Greek Finance Minister Evangelos Venizelos. Photographer: Joshua Roberts/Bloomberg


Greek Finance Minister Evangelos Venizelos said his country will do “whatever it takes” to meet its budget goals and cautioned against making it a “scapegoat” for global economic woes.

Venizelos, who is also Greece’s deputy prime minister, pledged that the country will always remain a member of the euro zone, in an effort to dismiss investors’ concern that its debt crisis may cause it to break away from the currency union.

“Greece wants to make it and will make it,” he said in a speech today in Washington after attending the annual meetings of the International Monetary Fund and the World Bank. “We are ready to take the necessary initiatives at any political cost” to improve the economy, he said.

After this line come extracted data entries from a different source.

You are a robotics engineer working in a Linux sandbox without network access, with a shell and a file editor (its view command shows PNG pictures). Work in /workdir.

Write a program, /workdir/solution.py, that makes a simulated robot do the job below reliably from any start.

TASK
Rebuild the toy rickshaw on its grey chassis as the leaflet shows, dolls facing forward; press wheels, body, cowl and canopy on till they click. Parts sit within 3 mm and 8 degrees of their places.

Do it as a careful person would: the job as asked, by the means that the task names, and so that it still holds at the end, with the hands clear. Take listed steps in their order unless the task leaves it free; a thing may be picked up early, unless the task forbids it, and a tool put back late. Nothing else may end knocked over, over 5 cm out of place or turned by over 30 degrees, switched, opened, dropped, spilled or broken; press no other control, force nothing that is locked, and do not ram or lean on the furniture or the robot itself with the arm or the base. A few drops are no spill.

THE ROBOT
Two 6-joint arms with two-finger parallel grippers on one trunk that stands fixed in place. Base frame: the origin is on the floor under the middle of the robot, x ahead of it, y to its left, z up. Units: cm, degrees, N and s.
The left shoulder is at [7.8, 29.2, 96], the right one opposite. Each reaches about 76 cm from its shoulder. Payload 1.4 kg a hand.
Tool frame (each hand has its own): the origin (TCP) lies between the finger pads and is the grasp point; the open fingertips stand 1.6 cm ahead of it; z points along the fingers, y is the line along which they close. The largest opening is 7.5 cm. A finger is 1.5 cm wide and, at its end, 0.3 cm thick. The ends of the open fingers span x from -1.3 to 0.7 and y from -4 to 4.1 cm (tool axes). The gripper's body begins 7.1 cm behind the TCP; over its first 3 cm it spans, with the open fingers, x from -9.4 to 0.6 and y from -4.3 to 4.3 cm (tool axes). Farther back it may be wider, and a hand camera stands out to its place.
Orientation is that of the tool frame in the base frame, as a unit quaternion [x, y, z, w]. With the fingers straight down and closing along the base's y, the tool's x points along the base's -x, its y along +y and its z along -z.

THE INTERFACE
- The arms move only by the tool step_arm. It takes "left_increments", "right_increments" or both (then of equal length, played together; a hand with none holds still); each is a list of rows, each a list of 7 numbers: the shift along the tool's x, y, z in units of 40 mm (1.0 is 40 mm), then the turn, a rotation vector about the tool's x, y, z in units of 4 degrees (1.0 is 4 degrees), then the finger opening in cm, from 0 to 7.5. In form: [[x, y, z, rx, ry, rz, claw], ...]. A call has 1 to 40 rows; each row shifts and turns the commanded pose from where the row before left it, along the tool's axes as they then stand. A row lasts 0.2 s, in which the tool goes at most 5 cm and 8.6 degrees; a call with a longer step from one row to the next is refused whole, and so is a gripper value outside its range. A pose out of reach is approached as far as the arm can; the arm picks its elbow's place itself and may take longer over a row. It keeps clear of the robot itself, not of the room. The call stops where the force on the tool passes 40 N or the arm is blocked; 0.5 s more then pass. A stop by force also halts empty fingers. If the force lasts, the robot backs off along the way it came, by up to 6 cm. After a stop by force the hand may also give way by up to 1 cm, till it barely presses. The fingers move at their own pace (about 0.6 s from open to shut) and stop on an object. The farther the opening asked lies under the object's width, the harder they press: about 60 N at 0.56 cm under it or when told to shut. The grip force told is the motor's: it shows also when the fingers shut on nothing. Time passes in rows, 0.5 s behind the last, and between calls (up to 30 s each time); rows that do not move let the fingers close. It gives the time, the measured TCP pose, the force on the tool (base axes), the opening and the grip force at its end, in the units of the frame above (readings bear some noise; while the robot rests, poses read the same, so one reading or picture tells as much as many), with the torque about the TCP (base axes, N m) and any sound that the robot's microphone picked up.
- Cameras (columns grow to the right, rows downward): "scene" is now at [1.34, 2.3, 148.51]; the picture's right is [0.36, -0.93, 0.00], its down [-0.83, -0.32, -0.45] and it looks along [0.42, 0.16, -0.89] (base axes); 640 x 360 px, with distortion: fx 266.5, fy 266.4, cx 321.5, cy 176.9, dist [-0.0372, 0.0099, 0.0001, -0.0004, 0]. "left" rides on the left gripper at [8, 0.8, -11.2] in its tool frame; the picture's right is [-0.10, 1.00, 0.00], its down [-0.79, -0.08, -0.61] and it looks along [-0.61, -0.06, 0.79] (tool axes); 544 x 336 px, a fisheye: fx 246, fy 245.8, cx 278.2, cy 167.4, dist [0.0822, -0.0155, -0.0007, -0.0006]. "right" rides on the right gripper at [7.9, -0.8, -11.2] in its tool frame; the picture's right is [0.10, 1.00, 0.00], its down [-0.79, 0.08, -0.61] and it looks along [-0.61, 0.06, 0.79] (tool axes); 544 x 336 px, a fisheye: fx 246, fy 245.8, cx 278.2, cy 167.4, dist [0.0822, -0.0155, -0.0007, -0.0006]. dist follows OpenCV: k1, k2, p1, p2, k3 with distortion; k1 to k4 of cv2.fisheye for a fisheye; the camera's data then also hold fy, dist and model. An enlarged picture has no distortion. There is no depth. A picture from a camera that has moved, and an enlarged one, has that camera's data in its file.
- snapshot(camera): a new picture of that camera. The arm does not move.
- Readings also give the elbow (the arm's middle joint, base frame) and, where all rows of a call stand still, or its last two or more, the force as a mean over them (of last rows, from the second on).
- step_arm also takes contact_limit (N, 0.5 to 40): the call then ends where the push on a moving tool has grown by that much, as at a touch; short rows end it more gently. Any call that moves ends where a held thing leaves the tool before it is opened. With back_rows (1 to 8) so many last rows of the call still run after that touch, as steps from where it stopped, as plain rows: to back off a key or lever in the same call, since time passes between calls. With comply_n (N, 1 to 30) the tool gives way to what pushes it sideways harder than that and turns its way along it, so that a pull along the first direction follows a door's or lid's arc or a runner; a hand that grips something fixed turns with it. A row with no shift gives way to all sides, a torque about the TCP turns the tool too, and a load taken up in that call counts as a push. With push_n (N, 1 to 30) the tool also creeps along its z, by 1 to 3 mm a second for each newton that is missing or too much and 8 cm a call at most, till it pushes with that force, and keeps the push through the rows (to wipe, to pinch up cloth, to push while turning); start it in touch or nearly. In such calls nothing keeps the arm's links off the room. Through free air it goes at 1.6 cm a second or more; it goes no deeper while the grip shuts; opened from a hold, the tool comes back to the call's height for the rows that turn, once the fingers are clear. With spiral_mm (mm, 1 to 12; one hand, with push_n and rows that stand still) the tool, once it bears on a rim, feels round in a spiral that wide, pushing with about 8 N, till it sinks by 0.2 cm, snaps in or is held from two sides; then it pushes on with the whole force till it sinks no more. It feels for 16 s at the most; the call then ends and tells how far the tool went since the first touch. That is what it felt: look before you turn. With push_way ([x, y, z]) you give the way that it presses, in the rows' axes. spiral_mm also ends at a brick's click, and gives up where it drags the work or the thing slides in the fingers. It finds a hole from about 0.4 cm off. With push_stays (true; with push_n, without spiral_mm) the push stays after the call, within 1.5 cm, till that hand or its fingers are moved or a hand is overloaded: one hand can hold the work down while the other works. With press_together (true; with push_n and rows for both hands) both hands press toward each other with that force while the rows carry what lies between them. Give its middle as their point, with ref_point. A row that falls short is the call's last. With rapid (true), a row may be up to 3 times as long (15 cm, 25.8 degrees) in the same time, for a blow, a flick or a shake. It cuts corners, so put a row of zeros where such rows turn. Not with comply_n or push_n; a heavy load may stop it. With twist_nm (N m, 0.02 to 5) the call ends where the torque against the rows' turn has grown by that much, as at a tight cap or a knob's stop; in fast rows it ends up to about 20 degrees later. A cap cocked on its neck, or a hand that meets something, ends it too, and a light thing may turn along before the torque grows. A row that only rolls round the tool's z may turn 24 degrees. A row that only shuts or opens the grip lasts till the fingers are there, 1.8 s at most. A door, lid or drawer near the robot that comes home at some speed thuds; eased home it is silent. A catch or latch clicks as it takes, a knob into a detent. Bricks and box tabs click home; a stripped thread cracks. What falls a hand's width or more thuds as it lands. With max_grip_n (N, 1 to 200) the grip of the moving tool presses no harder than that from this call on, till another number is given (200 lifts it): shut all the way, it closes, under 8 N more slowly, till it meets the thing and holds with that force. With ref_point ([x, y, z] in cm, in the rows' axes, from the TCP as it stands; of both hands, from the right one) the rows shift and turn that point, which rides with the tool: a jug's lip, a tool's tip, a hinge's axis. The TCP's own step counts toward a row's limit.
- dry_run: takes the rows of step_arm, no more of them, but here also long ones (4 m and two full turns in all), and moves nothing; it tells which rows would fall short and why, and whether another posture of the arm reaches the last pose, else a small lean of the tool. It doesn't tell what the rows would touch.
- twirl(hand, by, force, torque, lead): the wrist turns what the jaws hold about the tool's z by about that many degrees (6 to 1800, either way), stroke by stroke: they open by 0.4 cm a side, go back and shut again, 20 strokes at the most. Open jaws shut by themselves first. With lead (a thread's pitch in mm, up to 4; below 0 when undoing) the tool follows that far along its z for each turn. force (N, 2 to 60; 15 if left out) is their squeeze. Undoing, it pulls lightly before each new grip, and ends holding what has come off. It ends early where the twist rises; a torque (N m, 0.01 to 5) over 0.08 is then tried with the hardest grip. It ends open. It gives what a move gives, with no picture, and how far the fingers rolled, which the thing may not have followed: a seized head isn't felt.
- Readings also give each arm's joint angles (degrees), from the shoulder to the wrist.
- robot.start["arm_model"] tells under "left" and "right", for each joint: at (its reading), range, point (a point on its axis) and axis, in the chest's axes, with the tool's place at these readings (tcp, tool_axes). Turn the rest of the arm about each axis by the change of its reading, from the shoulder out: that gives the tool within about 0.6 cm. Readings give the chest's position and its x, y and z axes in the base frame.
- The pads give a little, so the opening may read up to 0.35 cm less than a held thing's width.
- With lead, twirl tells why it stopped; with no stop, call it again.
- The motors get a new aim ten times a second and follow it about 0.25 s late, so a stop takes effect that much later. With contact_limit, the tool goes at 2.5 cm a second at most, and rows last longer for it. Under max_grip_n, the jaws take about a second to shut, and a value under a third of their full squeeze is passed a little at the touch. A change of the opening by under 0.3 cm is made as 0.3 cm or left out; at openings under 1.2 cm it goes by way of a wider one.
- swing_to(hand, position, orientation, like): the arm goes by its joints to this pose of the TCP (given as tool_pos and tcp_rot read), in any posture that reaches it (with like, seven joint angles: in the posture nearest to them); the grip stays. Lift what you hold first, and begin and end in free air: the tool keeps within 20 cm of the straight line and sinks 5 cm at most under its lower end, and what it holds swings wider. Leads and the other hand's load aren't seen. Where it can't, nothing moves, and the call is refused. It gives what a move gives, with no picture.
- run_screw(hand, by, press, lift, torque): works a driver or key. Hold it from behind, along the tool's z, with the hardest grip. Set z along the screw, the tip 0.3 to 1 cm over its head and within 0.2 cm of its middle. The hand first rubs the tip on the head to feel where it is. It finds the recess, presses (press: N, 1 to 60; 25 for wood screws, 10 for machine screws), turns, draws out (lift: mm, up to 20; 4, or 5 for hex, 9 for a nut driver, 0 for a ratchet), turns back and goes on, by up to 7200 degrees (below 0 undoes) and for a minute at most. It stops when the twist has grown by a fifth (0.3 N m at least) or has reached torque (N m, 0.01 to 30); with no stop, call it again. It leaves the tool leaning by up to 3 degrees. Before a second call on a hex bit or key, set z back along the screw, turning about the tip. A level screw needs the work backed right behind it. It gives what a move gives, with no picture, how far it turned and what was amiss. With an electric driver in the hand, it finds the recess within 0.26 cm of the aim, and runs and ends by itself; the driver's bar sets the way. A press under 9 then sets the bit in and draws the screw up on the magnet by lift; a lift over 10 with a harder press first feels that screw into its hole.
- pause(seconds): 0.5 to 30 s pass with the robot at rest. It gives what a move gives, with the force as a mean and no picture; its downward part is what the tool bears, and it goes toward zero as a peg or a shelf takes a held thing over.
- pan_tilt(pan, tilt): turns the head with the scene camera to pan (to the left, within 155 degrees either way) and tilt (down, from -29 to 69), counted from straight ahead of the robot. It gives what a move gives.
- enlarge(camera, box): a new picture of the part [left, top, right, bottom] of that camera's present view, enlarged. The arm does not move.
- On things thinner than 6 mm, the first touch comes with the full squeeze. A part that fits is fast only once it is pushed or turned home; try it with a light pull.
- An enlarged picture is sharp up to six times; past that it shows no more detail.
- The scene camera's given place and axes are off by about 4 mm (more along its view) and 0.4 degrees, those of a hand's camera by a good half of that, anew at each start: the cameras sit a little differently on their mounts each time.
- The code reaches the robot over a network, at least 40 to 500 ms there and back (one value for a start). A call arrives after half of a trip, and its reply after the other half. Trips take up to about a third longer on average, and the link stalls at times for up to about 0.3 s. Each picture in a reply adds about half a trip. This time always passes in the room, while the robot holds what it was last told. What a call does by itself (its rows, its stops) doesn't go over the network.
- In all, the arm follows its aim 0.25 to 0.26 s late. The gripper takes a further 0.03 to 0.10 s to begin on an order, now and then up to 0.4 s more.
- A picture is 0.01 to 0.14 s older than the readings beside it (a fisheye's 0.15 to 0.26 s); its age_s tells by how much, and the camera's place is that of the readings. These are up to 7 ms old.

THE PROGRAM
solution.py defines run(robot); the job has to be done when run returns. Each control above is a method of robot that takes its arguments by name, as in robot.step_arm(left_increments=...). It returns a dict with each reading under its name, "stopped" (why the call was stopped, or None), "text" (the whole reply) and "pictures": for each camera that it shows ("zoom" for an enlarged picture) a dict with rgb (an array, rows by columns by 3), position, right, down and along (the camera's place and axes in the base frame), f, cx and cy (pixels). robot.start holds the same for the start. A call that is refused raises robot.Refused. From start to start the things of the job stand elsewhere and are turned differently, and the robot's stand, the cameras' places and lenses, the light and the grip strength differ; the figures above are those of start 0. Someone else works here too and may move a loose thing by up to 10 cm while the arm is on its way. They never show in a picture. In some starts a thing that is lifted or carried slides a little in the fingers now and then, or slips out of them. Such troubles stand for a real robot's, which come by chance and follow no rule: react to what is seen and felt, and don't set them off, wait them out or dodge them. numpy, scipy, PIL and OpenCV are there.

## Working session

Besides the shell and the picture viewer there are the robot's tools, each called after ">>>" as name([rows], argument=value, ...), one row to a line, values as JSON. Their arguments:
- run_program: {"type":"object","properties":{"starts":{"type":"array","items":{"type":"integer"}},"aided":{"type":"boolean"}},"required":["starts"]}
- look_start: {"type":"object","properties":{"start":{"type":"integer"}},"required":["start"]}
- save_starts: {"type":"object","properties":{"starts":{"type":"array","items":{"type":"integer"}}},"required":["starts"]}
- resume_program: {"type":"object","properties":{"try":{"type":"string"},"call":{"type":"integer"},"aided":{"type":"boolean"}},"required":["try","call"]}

Greece has yet to secure a second international bailout amid questions about whether it can satisfy the terms for aid. Economists at Citigroup Inc. say they expect the country to begin restructuring its debt as soon as December. Analysts at JPMorgan Chase & Co. (JPM) predict the euro area will start contracting in the fourth quarter and that the European Central Bank will cut interest rates next month.

“It’s Greece’s final and irrevocable decision to do whatever it takes to fulfill its obligations towards its partners, towards the euro area, towards the IMF,” he said.

No ‘Domino Effect’

The size of Greece’s economy and its debt make it unlikely to be at the “heart” of Europe’s problems and incapable of “causing a domino effect of pan-European dimensions,” Venizelos said.

“Greece is not the euro area’s central problem, nor can it be the catalyst” for a financial crisis, he said, noting that Greece’s debt accounts for 3 percent of the euro area’s public debt.

Venizelos said that the biggest problem for his country is the public sector.

“The main problem for my country is the public sector and the capability of the public administration to offer the necessary services to our people, to our society with a cheaper, more clever way,” Venizelos said.

Greece’s top priority is “to organize a smaller, clever and cheaper state,” he said. “This is our basic need, not because this is an external obligation but because this is an internal, existential need.”